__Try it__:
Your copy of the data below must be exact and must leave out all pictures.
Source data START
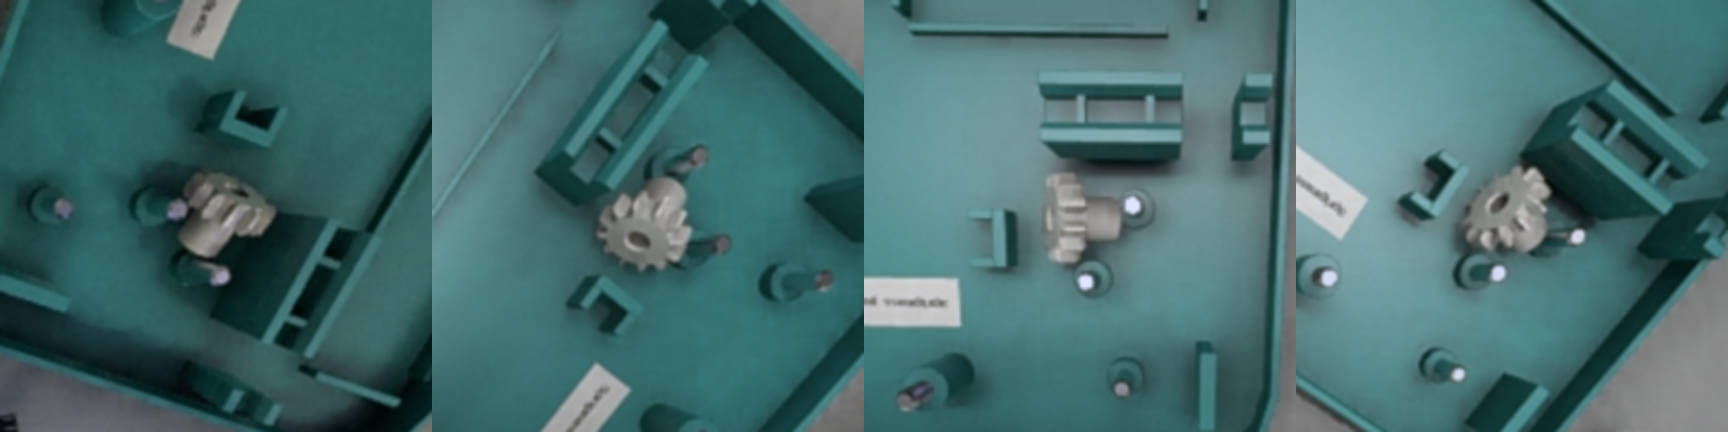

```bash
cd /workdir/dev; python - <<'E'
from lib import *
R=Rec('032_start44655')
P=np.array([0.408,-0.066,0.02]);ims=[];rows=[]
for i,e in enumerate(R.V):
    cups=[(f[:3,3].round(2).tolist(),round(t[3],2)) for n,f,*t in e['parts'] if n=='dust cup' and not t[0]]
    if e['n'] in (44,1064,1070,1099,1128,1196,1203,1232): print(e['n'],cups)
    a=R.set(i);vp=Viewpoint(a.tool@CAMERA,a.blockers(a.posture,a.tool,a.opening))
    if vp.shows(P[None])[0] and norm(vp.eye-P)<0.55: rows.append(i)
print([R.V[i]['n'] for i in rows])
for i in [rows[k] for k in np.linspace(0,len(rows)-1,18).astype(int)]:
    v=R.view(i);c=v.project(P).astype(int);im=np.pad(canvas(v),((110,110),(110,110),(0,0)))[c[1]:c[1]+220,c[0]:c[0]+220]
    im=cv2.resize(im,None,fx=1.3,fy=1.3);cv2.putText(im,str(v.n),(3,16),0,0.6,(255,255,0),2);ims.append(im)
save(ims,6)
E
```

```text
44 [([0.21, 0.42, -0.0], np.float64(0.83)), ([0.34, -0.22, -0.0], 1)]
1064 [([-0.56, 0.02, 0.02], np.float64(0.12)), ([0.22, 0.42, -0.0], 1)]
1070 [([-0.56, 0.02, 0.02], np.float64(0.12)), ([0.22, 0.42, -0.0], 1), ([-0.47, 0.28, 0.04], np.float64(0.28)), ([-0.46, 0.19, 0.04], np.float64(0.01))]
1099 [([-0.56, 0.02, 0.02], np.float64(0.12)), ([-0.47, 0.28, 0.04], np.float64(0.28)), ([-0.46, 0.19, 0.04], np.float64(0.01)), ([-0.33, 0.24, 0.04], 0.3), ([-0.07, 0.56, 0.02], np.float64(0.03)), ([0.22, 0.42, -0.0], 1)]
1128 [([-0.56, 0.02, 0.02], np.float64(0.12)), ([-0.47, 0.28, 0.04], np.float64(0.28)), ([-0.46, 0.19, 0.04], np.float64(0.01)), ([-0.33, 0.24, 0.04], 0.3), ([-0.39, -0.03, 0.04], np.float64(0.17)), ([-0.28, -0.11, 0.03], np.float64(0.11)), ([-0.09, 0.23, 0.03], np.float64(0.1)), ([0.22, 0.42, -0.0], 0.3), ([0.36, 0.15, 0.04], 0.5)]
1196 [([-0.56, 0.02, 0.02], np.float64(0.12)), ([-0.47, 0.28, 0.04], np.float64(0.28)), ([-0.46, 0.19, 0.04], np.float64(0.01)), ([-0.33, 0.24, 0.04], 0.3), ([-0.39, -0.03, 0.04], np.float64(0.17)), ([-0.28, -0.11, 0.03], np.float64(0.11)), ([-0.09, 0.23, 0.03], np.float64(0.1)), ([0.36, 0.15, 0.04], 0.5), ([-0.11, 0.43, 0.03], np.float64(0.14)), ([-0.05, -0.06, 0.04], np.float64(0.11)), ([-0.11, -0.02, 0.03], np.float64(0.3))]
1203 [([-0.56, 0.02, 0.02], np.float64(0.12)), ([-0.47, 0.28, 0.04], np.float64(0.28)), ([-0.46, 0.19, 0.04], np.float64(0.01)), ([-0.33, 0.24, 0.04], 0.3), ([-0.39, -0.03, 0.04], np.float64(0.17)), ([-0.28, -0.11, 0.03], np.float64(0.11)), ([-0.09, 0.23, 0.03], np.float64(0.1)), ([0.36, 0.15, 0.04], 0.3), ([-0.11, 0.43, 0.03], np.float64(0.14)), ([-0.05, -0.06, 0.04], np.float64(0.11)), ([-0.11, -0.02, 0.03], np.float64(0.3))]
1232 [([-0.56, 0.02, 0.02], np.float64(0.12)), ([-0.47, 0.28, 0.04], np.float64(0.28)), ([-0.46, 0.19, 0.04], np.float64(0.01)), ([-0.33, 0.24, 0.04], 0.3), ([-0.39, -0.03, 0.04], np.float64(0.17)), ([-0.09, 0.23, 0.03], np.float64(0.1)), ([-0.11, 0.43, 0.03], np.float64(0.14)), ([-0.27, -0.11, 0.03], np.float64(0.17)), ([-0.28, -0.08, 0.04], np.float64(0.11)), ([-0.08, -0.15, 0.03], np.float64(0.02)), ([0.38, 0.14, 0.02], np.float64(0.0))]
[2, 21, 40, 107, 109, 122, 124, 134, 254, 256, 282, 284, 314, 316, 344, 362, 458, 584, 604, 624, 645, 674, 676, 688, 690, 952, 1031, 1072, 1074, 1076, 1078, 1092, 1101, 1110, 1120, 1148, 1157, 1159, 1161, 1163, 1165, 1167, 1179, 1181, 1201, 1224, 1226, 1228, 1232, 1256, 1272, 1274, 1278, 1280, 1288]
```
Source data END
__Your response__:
```bash
cd /workdir/dev; python - <<'E'
from lib import *
R=Rec('032_start44655')
P=np.array([0.408,-0.066,0.02]);ims=[];rows=[]
for i,e in enumerate(R.V):
    cups=[(f[:3,3].round(2).tolist(),round(t[3],2)) for n,f,*t in e['parts'] if n=='dust cup' and not t[0]]
    if e['n'] in (44,1064,1070,1099,1128,1196,1203,1232): print(e['n'],cups)
    a=R.set(i);vp=Viewpoint(a.tool@CAMERA,a.blockers(a.posture,a.tool,a.opening))
    if vp.shows(P[None])[0] and norm(vp.eye-P)<0.55: rows.append(i)
print([R.V[i]['n'] for i in rows])
for i in [rows[k] for k in np.linspace(0,len(rows)-1,18).astype(int)]:
    v=R.view(i);c=v.project(P).astype(int);im=np.pad(canvas(v),((110,110),(110,110),(0,0)))[c[1]:c[1]+220,c[0]:c[0]+220]
    im=cv2.resize(im,None,fx=1.3,fy=1.3);cv2.putText(im,str(v.n),(3,16),0,0.6,(255,255,0),2);ims.append(im)
save(ims,6)
E
```

```text
44 [([0.21, 0.42, -0.0], np.float64(0.83)), ([0.34, -0.22, -0.0], 1)]
1064 [([-0.56, 0.02, 0.02], np.float64(0.12)), ([0.22, 0.42, -0.0], 1)]
1070 [([-0.56, 0.02, 0.02], np.float64(0.12)), ([0.22, 0.42, -0.0], 1), ([-0.47, 0.28, 0.04], np.float64(0.28)), ([-0.46, 0.19, 0.04], np.float64(0.01))]
1099 [([-0.56, 0.02, 0.02], np.float64(0.12)), ([-0.47, 0.28, 0.04], np.float64(0.28)), ([-0.46, 0.19, 0.04], np.float64(0.01)), ([-0.33, 0.24, 0.04], 0.3), ([-0.07, 0.56, 0.02], np.float64(0.03)), ([0.22, 0.42, -0.0], 1)]
1128 [([-0.56, 0.02, 0.02], np.float64(0.12)), ([-0.47, 0.28, 0.04], np.float64(0.28)), ([-0.46, 0.19, 0.04], np.float64(0.01)), ([-0.33, 0.24, 0.04], 0.3), ([-0.39, -0.03, 0.04], np.float64(0.17)), ([-0.28, -0.11, 0.03], np.float64(0.11)), ([-0.09, 0.23, 0.03], np.float64(0.1)), ([0.22, 0.42, -0.0], 0.3), ([0.36, 0.15, 0.04], 0.5)]
1196 [([-0.56, 0.02, 0.02], np.float64(0.12)), ([-0.47, 0.28, 0.04], np.float64(0.28)), ([-0.46, 0.19, 0.04], np.float64(0.01)), ([-0.33, 0.24, 0.04], 0.3), ([-0.39, -0.03, 0.04], np.float64(0.17)), ([-0.28, -0.11, 0.03], np.float64(0.11)), ([-0.09, 0.23, 0.03], np.float64(0.1)), ([0.36, 0.15, 0.04], 0.5), ([-0.11, 0.43, 0.03], np.float64(0.14)), ([-0.05, -0.06, 0.04], np.float64(0.11)), ([-0.11, -0.02, 0.03], np.float64(0.3))]
1203 [([-0.56, 0.02, 0.02], np.float64(0.12)), ([-0.47, 0.28, 0.04], np.float64(0.28)), ([-0.46, 0.19, 0.04], np.float64(0.01)), ([-0.33, 0.24, 0.04], 0.3), ([-0.39, -0.03, 0.04], np.float64(0.17)), ([-0.28, -0.11, 0.03], np.float64(0.11)), ([-0.09, 0.23, 0.03], np.float64(0.1)), ([0.36, 0.15, 0.04], 0.3), ([-0.11, 0.43, 0.03], np.float64(0.14)), ([-0.05, -0.06, 0.04], np.float64(0.11)), ([-0.11, -0.02, 0.03], np.float64(0.3))]
1232 [([-0.56, 0.02, 0.02], np.float64(0.12)), ([-0.47, 0.28, 0.04], np.float64(0.28)), ([-0.46, 0.19, 0.04], np.float64(0.01)), ([-0.33, 0.24, 0.04], 0.3), ([-0.39, -0.03, 0.04], np.float64(0.17)), ([-0.09, 0.23, 0.03], np.float64(0.1)), ([-0.11, 0.43, 0.03], np.float64(0.14)), ([-0.27, -0.11, 0.03], np.float64(0.17)), ([-0.28, -0.08, 0.04], np.float64(0.11)), ([-0.08, -0.15, 0.03], np.float64(0.02)), ([0.38, 0.14, 0.02], np.float64(0.0))]
[2, 21, 40, 107, 109, 122, 124, 134, 254, 256, 282, 284, 314, 316, 344, 362, 458, 584, 604, 624, 645, 674, 676, 688, 690, 952, 1031, 1072, 1074, 1076, 1078, 1092, 1101, 1110, 1120, 1148, 1157, 1159, 1161, 1163, 1165, 1167, 1179, 1181, 1201, 1224, 1226, 1228, 1232, 1256, 1272, 1274, 1278, 1280, 1288]
```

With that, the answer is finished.